Watdidusay · 08/06/2026 09:18

OnlyHasEyesForLoki · 08/06/2026 07:39

I was very visible from the age of 12 or 13 when older men cat called, shouted at and even grabbed me in public. It was truly horrific. Even when I was wearing a school uniform.

The interest continued at a more age appropriate and less terrifying (and illegal!) way in my 20s and into my 30s but then it completely stopped in my late 40s.

I’m now late 50s and a common example is - I was walking straight down a pavement for about 10 minutes yesterday and 3 different men walked either across me or straight at me and bumped into me as if I was literally invisible.

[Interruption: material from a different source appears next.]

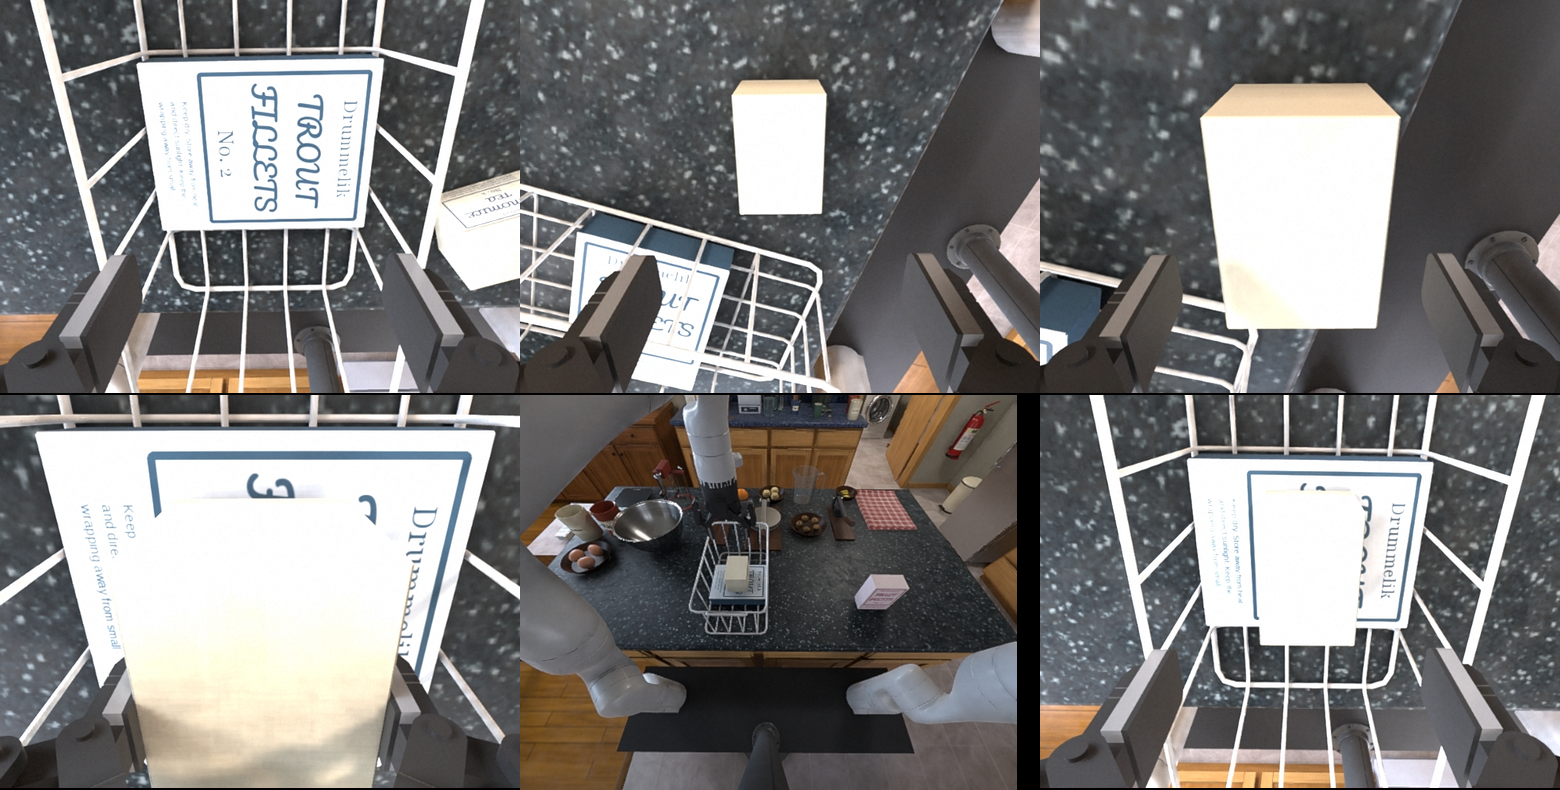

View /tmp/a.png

It’s bizarre. It would be nice just to be visible in the way that other men are to them. Not to perve and shout at and not to ignore and block if I don’t scurry out of the way.

Edited

I'm a bit surprised that I have not experienced anything other than this! I have always been walked directly into by men as though I don't exist.
Oddly I have never really felt invisible at work.

I'm more confused now than anything else.

OP posts:
Usernamenotav · 08/06/2026 14:57

Invisible to the male gaze- bring it on.

Invisible to the point you're ignored? Not greeted politely anymore? Having your opinion dismissed? That kind of Invisible wouldn't be very nice at all. So I think it depends what you mean by Invisible.